Lors d'un voyage en Corée, je voulais me rendre à Gangnam, mais je suis descendu par erreur à la mauvaise station. Comme c'était l'heure du déjeuner, j'ai décidé de manger quelque chose à proximité et je suis entré dans un restaurant bondé de locaux. Nous étions probablement les seuls touristes. J'ai commandé la soupe avec des os que tout le monde mangeait avec enthousiasme, et elle était tellement délicieuse que je me souviens encore avec émotion avoir pensé : « Descendre à la mauvaise station était vraiment une bénédiction. »
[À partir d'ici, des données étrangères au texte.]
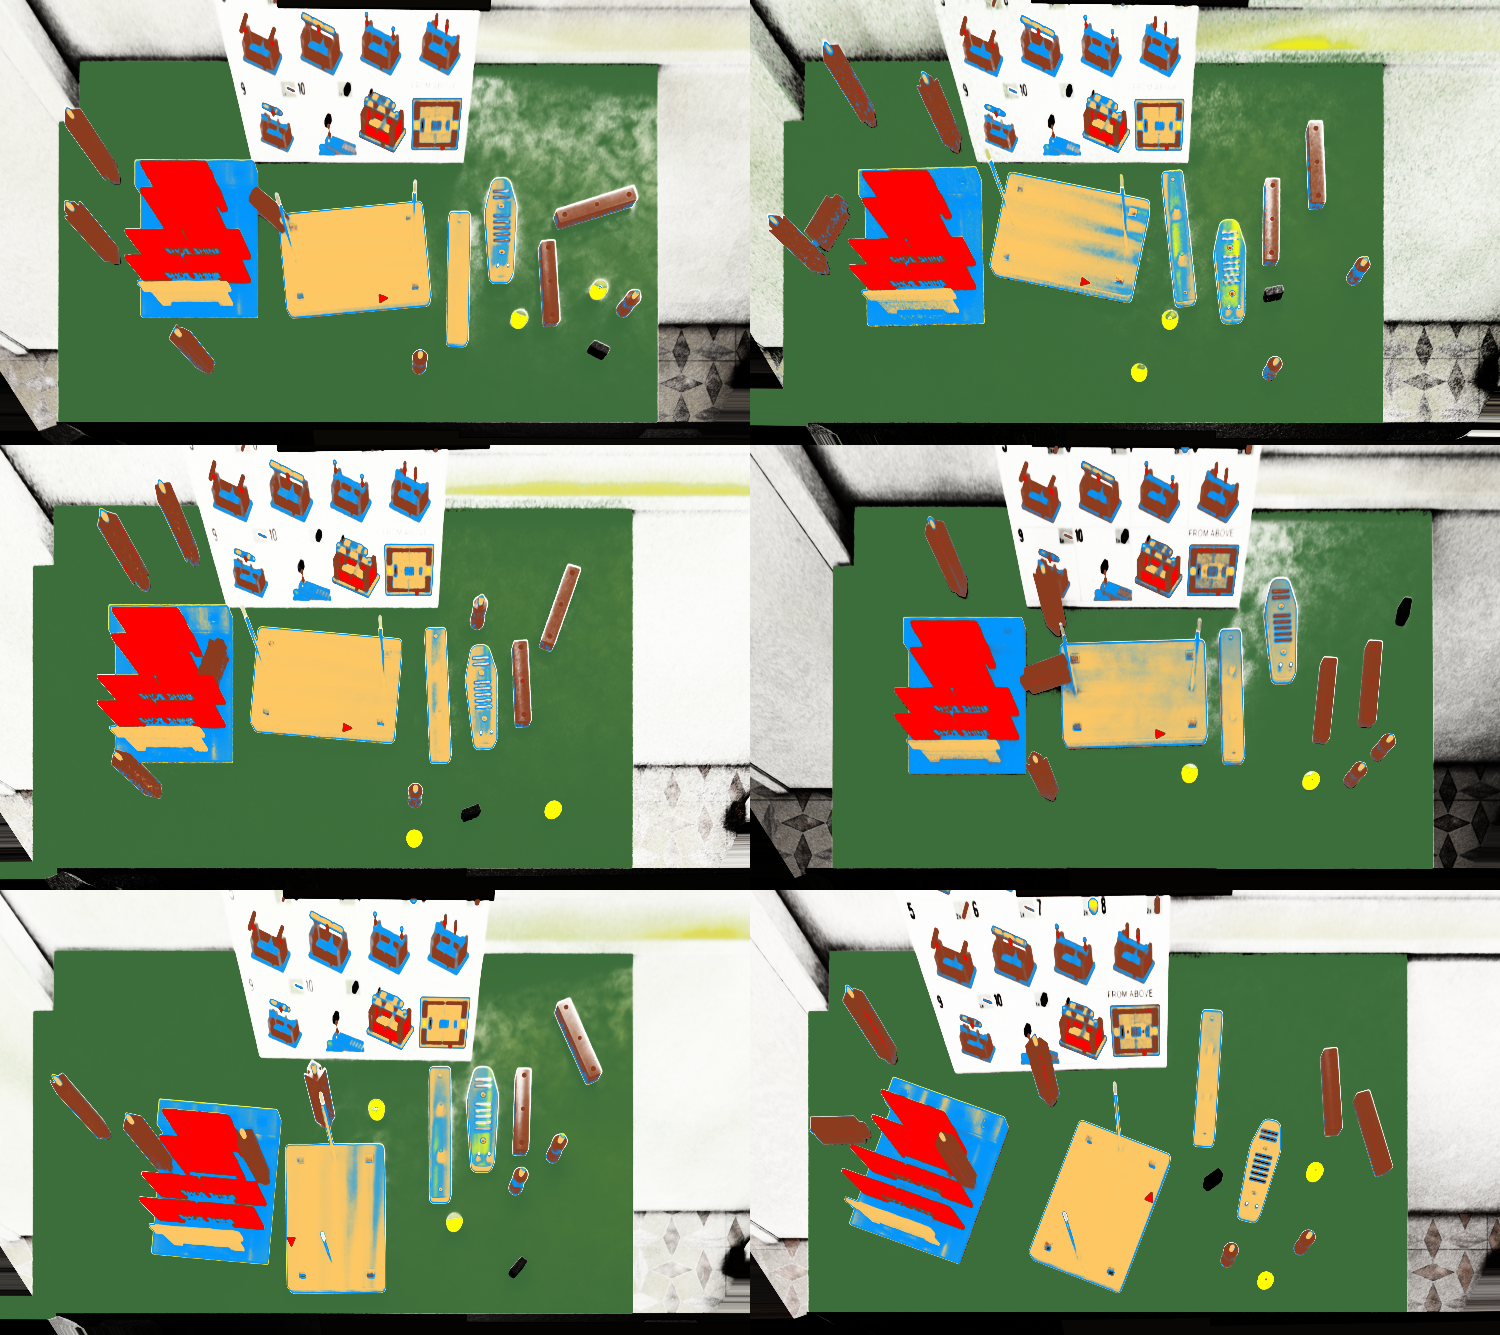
Le kalbitang est un plat à base de soupe claire préparé en faisant mijoter lentement des côtes de bœuf avec les os. Vous savourez la viande, qui devient si tendre qu'elle se détache facilement de l'os, ainsi que le bouillon riche et savoureux. Outre les côtes, des ingrédients tels que des oignons verts, des nouilles transparentes coréennes (dangmyeon), des jujubes et du ginseng peuvent être ajoutés, ce qui en fait un plat parfait pour se nourrir et reprendre des forces. La viande est délicieuse telle quelle, accompagnée de kimchi ou nappée d'une sauce épicée à base de sauce soja. C'est également un plat savoureux lorsque vous ajoutez le riz servi en accompagnement à la soupe et que vous en faites un kimbap.

Bien que les côtes de bœuf avec os soient difficiles à trouver, j'ai entendu dire que ce kalbitang était également délicieux avec des côtes de porc. J'ai donc essayé de le préparer dans le cuiseur à riz en terre cuite de Suzuki, en le faisant mijoter avec du radis daikon et des légumes aromatiques. L'effet infrarouge lointain propre à la poterie Banshu chauffe lentement et en profondeur les côtes de porc jusqu'au cœur. Le transfert de chaleur progressif du pot en terre cuite empêche les protéines de la viande de durcir brusquement, ce qui donne un résultat moelleux et tendre.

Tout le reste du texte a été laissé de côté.